Gambar Ilustrasi: MDPI |
RAJA KECIL SIAK DALAM PANDANGAN NETSCHER: BENARKAH BELIAU ORANG MINANGKABAU?
Disalin dari kiriman FB A'Al
Pada akhir abad XVII Sultan Mahmud, yang tampaknya sudah sakit‐sakitan menjadi Raja Johor. Konon dia menolak perempuan, tetapi sebaliknya pada malam hari berhubungan dengan hantu perempuan. Salah satu abdi perempuannya (tidak bisa dikatakan sebagai selirnya) bernama Ence Apong, putri Laksamana, diminta memuaskan nafsu raja secara diam‐diam, namun Ence Apong hanya mau membersihkan tempat tidur raja saja. Pada suatu pagi, tatkala sedang bekerja, Ence Apong menemukan bekas‐bekas hawa nafsu (air mani) Sultan Mahmud, dan karena patuh kepada perintah, Ence Apong menyembunyikan apa yang dijumpainya dengan akibat tidak lama setelah itu dia hamil.
Tetapi Sultan Mahmud tidak mau menerima kelahiran anaknya yang gaib itu. Istri salah seorang bangsawannya, yaitu Magar Sri Rama,[1] yang sedang hamil tua diperintahkannya untuk dibedah perutnya sebagai hukuman bahwa wanita itu tidak melakukan perlawanan terhadap mangkapit yang dipersembahkan bagi raja. Suaminya, yang memberitahu Bendahara Sri Maharaja (yang menjadi raja setelah kematian Sultan Mahmud yang disumpahi oleh Magar Sri Rama) menduduki tahta, menikam raja. Sultan Mahmud dipikul (dijulang) di atas pundak salah satu abdinya untuk dibawa ke mesjid. Dari situlah dalam Hikayat Melayu, dia disebut Marhum Mangkat Dijulang (meninggal ketika sedang dipikul).

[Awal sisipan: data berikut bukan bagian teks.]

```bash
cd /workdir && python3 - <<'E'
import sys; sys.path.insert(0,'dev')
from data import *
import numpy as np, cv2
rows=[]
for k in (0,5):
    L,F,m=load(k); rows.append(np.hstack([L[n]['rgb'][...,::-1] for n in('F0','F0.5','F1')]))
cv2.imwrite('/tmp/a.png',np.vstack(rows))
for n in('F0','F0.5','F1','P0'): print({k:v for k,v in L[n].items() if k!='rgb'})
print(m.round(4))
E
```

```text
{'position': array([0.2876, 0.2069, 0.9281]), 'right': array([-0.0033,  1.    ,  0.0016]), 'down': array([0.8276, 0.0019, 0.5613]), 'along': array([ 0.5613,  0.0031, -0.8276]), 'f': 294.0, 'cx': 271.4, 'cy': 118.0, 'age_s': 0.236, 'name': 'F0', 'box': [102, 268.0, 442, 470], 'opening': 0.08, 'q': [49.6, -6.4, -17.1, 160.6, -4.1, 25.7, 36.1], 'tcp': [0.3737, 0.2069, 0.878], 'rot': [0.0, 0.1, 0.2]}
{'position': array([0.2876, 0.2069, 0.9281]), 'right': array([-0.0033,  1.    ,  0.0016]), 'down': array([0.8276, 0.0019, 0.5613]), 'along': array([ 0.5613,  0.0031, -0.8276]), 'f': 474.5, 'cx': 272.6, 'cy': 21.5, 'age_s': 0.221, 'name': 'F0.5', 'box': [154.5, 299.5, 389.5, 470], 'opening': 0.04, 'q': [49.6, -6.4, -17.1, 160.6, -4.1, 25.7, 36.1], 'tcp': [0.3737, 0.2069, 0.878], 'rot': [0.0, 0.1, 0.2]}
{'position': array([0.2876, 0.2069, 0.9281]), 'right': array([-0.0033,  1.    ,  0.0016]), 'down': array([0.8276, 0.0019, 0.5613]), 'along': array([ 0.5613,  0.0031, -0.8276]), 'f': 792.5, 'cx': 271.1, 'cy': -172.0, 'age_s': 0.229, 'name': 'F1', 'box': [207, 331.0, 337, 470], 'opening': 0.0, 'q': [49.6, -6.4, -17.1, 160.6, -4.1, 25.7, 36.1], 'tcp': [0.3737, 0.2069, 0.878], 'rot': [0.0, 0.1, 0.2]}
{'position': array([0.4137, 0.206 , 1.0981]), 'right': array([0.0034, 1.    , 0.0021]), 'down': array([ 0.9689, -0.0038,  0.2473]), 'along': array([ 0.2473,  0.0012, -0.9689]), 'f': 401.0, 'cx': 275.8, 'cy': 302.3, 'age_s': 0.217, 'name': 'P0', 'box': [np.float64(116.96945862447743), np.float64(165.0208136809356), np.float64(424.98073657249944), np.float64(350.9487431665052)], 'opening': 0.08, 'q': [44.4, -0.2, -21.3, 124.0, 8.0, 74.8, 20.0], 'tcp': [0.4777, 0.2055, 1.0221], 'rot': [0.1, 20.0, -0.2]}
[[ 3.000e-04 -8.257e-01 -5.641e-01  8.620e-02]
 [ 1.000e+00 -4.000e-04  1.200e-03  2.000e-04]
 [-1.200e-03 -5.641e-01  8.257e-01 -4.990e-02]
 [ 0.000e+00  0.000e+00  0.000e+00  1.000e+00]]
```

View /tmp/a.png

Laksamana memikirkan nasib cucunya, anak Sultan Mahmud yang tidak merasa aman berada di dekat raja baru itu, segera membawanya pergi dan menyerahkannya kepada Raja Negara, penguasa Singapura yang sebaliknya kembali menyerahkan anak itu kepada Raja Moar. Dari situ dia dikenal dengan nama Tuan Bujang. Oleh seorang pedagang Minangkabau yang bernama Nakhoda Malim, dia dibawa ke Palembang di mana dia mengawini putri Dipati Batu Kucing, yang disebut Ence Kecik atau Jenamal. Setelah melahirkan seorang putra, dalam sejarah dikenal sebagai Raja Alam, dia bersama pedagang itu berangkat ke istana raja Pagaruyung, di mana dia tampaknya disambut baik dan menerima gelar Yang Dipertuan Raja Kecil.[2]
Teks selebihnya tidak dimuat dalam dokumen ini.